沖縄からの通信
  
   辺野古現地闘争「24時間態勢」で、掘削作業を阻止
      新基地阻止・普天間閉鎖の勝利を 

 四月十七日、辺野古の浜において、基地の県内移設反対県民会議とヘリ基地反対協議会の共催によって、「海上基地建設反対・ボーリング調査阻止座り込み一周年集会」が開かれた。
 防衛施設局のボーリング調査を許さないヘリ基地反対協などの座り込みが始まってから一年、辺野古のオジー、オバーたちが座り込みに入ってからは八年、防衛施設局による六十三箇所のボーリング計画は一本の掘削も許していない。この闘いによって、県民世論の八割以上が辺野古移設に反対、日米政府関係者(小泉までも含めて)からも「辺野古見直し」の発言が出たりする状況を生み出している。しかしながら、那覇防衛施設局は強硬姿勢を崩さず、いぜんとして建設現場での攻防は続いている。

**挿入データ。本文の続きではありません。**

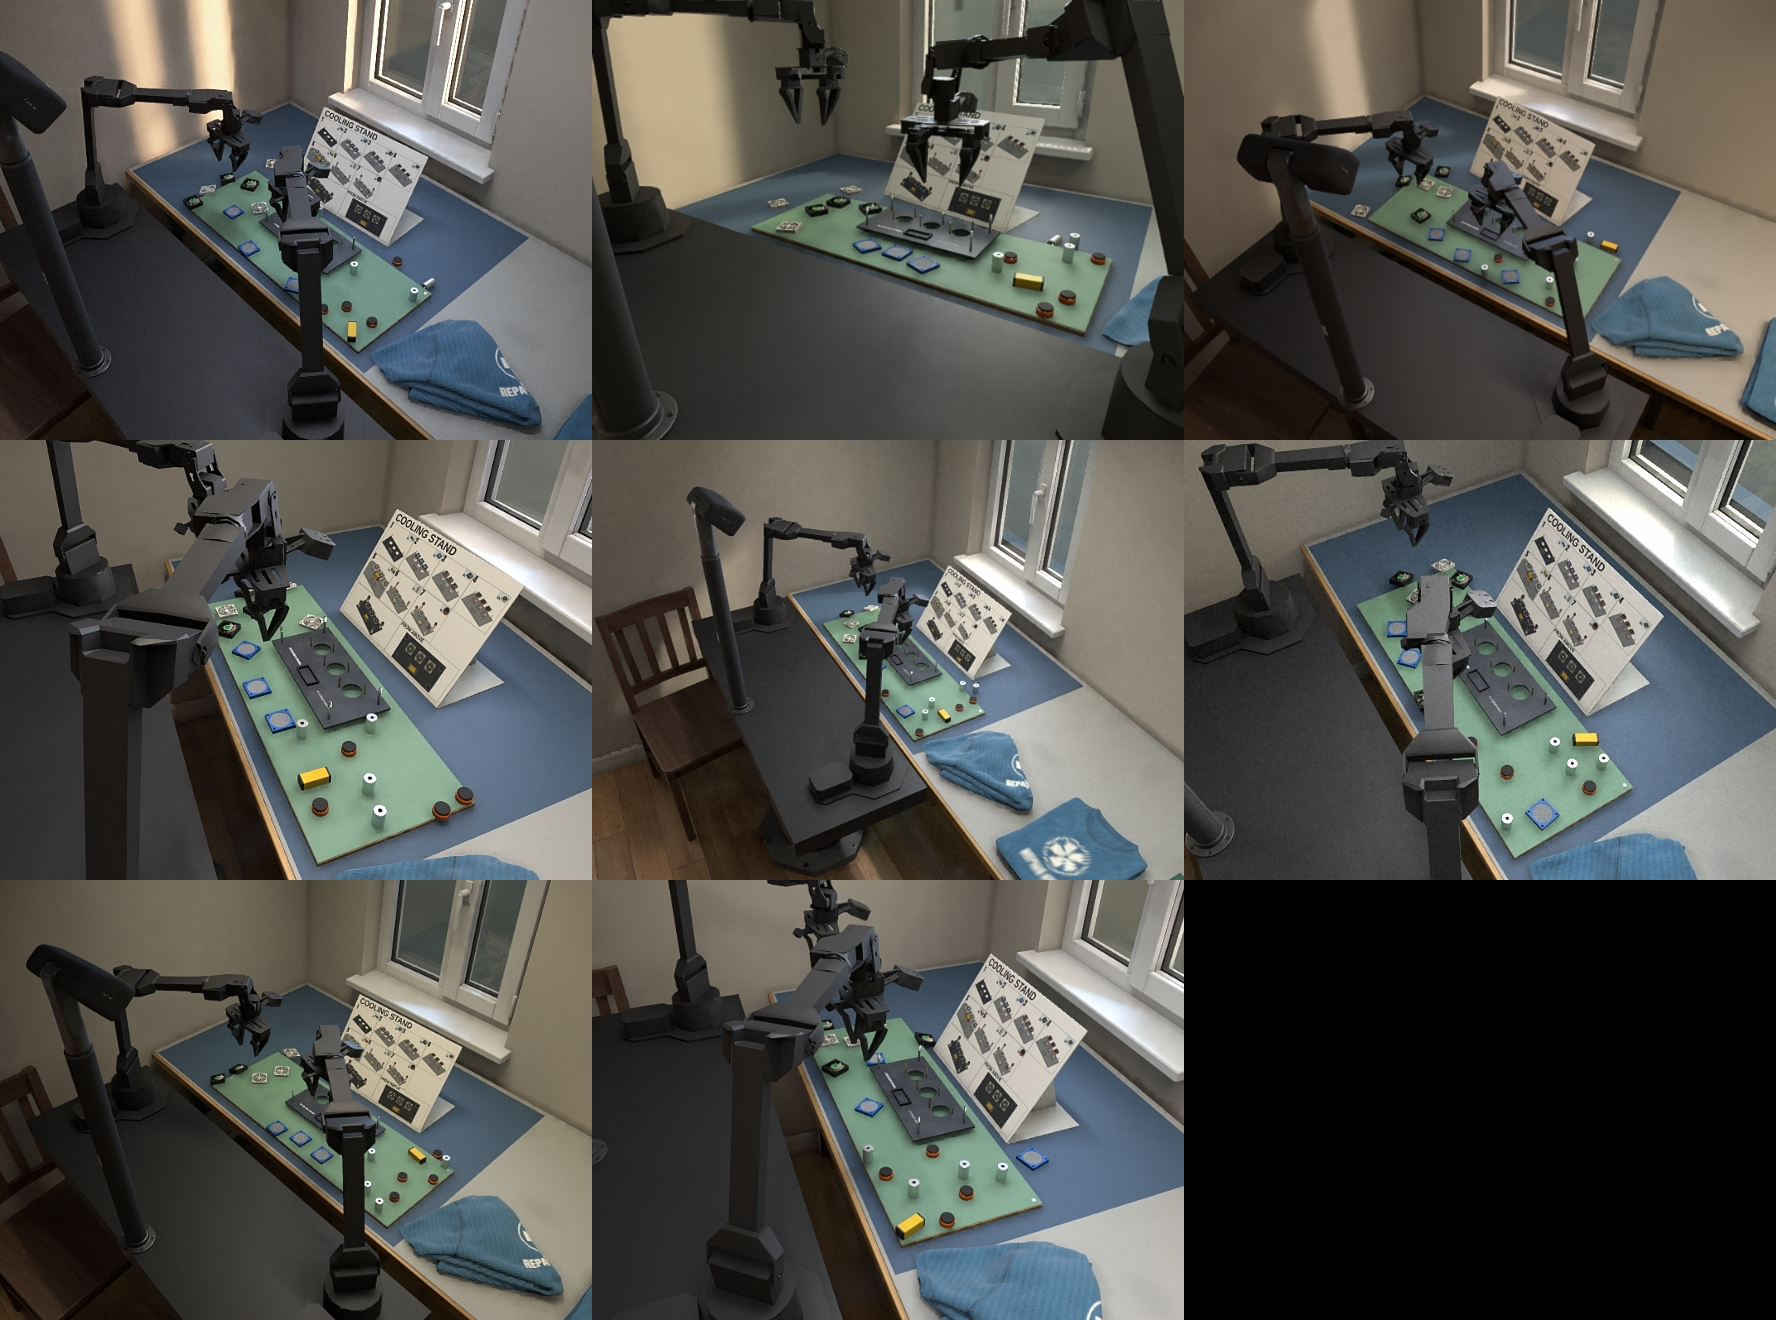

 一周年集会には、闘争強化の決意を新たに四五〇人余が参加し、辺野古移設白紙撤回まで阻止行動を続けることを確認した。県民会議の山内徳信共同代表は、「辺野古見直しの正式表明まで気を緩めることなく闘いぬこう」と訴えた。またヘリ基地反対協の安次富浩共同代表は、「後一歩の勝利だが、施設局は調査すると言っている。県民一丸となって阻止しよう」と訴えた。海上阻止行動にも参加している漁師の山城さんからは、「食べ物もない沖縄戦後、私たちを救ったのは海の幸だった。海への恩返しをするためにも辺野古の海を壊させない」と強い決意表明がなされた。

 この一周年集会に先立つ四月二日、沖縄平和市民連絡会は、「普天間基地閉鎖・辺野古新基地建設阻止闘争の勝利に向けて」4・2討論集会を開催した。この集会は、闘争の帰趨に決定的に重要とおもわれる四〜六月に入り、いかに勝利に結びつく闘いを具体的にどう展開するのか意思統一を図るために開かれた。
 集会は、新崎盛暉、平良夏芽、秋山勝の三氏から報告があり、それを中心に意見・質疑が行なわれた。
 最初に、沖大名誉教授の新崎盛暉氏から「米軍再編と沖縄」というタイトルで報告がなされた。現状をどうみるかという点で重要な提起がなされた。筆者の責任で報告内容を以下整理してみる。
 ・米軍の世界的再編の本質は、アメリカが世界的な支配、経済的利益の追求と、自分たちの世界観・価値観を世界的に押しつけていく、そのための軍事的な体制整備である。一つには、「核をはじめとする軍事技術の整備」であり、二つには、同盟国の軍隊をどうやって米軍と一体化させるか、日本で言えば、米軍の軍事行動の中に自衛隊をどのように組み込んでいくか、である。
 ・二〇〇〇年の「アーミテージ・レポート」をとりあげると、そこで言う「成熟した日米関係はどうあるべきか」とは、ヨーロッパにおけるイギリスの役割をアジアにおいて日本が果たすことである。沖縄の過重負担の軽減という、誰にも反対できない口実を使いながら、これを利用して日米同盟を強化しようとしている。
 ・日本政府は、何とか沖縄に基地を閉じ込めておこうとしてきた。しかし、昨年九月二十一日の日米首脳会談あたりから変化が見えてくる。これまで沖縄について発言してこなかった小泉が、県外移設とか、本土のどこが受け入れてくれるかとか、基地の本土移設の発言をするようになってきている。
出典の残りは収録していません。